Taped: Saturday, November 11, 2017
An Evening With Franklin Thomas was a live to tape show honoring legal, business, and civic leader, Franklin Thomas. Chaired by Ford Foundation President Darren Walker, An Evening With Franklin Thomas featured musical performances by Dianne Reeves, Carmen Lundy, and Ntomb'khona Dlamini. Close friends and associates from Thomas’ time as president and CEO of the Bedford-Stuyvesant Restoration Corporation and president of the Ford Foundation narrated events from Thomas’ life and spoke to his character as a public servant. Presenters included Ursula Burns, Vernon E. Jordan, Edward Lewis, Gay McDougall, Raymond McGuire, Indra Nooyi, Sandra Phillips, Mamphela Ramphele, Judge Albie Sachs, Henry Schacht, and Gloria Steinem. The evening’s stories highlighted Thomas’ intellect, generosity, and charisma. An Evening With Franklin Thomas was a night that will not be soon forgotten by all in attendance.
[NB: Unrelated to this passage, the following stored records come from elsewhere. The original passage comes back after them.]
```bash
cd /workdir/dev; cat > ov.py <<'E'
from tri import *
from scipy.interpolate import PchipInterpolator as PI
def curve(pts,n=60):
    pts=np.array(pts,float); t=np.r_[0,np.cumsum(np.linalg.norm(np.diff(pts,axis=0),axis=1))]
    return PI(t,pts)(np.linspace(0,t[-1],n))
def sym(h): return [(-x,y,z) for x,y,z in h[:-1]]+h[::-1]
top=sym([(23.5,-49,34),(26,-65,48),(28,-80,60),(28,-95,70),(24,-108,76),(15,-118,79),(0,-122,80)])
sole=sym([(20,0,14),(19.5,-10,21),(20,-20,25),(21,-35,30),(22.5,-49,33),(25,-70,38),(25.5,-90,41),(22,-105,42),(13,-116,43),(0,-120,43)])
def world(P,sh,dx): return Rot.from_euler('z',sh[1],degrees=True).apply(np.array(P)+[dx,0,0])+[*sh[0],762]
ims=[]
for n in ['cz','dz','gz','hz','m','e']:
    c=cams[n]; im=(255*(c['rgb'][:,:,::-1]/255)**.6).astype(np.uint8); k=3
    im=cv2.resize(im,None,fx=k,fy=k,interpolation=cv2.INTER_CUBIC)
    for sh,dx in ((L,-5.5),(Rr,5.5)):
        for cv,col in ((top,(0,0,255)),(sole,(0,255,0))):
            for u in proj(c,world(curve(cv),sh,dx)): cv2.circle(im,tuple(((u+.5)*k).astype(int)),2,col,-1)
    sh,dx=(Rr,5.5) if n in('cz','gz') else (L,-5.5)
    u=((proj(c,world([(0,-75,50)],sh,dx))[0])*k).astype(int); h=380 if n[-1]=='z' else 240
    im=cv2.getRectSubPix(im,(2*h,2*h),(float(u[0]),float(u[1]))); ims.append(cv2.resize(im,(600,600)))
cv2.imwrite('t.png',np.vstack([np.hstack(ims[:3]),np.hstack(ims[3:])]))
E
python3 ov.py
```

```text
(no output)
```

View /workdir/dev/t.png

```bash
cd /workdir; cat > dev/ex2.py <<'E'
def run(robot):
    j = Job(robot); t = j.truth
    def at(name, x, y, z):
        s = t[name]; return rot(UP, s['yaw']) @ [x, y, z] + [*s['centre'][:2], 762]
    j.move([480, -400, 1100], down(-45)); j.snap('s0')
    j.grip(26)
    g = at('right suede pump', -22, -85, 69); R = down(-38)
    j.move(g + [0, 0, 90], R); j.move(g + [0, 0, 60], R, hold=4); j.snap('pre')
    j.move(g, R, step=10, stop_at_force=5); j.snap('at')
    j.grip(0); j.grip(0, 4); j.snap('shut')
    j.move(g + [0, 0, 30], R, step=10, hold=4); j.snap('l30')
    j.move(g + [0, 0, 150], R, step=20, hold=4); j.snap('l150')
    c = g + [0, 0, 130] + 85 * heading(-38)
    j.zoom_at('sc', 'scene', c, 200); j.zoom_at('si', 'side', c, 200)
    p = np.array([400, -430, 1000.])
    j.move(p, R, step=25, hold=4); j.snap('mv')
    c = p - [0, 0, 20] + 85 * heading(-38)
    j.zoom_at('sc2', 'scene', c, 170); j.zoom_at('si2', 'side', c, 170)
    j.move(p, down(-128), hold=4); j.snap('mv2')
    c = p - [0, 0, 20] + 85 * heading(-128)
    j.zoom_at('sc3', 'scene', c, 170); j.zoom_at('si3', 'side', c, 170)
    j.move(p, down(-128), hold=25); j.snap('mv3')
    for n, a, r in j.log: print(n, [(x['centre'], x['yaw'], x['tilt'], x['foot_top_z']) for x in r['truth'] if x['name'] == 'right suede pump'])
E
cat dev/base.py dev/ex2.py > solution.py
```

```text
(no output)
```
Taped: Saturday, April 22, 2017
An Evening With The HistoryMakers, hosted by actor playwright Regina Taylor and actor Harry Lennix, showcased the richness of Chicago’s African American community, a richness we all need reminded of, amidst all the violence and turmoil, and the significant loss of leadership in the African American community. An Evening With The HistoryMakers is the first program in the An Evening With... series to make The HistoryMakers archive the focus, telling the history and legacy of Chicago through stories from the Collection.
The purpose of An Evening With The HistoryMakers was to educate through the archive, and the HistoryMakers themselves, about the history, lives, careers and contributions of African Americans here in Chicago. The HistoryMakers Collection is about excellence and commitment. It provides role models and a source of identity for young people, empowering them through the stories of those that came before them. An Evening With The HistoryMakers stemmed from the organization's concern about the growing violence and the lack of memory of Chicago’s rich history and legacy as well as the growing generational gap between the city’s youth and older community members.
From Johnson Publishing to Johnson Products, from Operation Push to the Chicago Urban League, from DuSable Museum to the National Black Arts Movement, Chicago was a leader amongst American cities. Yet, increasingly, few know of this history. This, in turn, is having a deleterious effect on our youth, who have been, and continue to be, marginalized. We need to let them know that this history is their rich inheritance.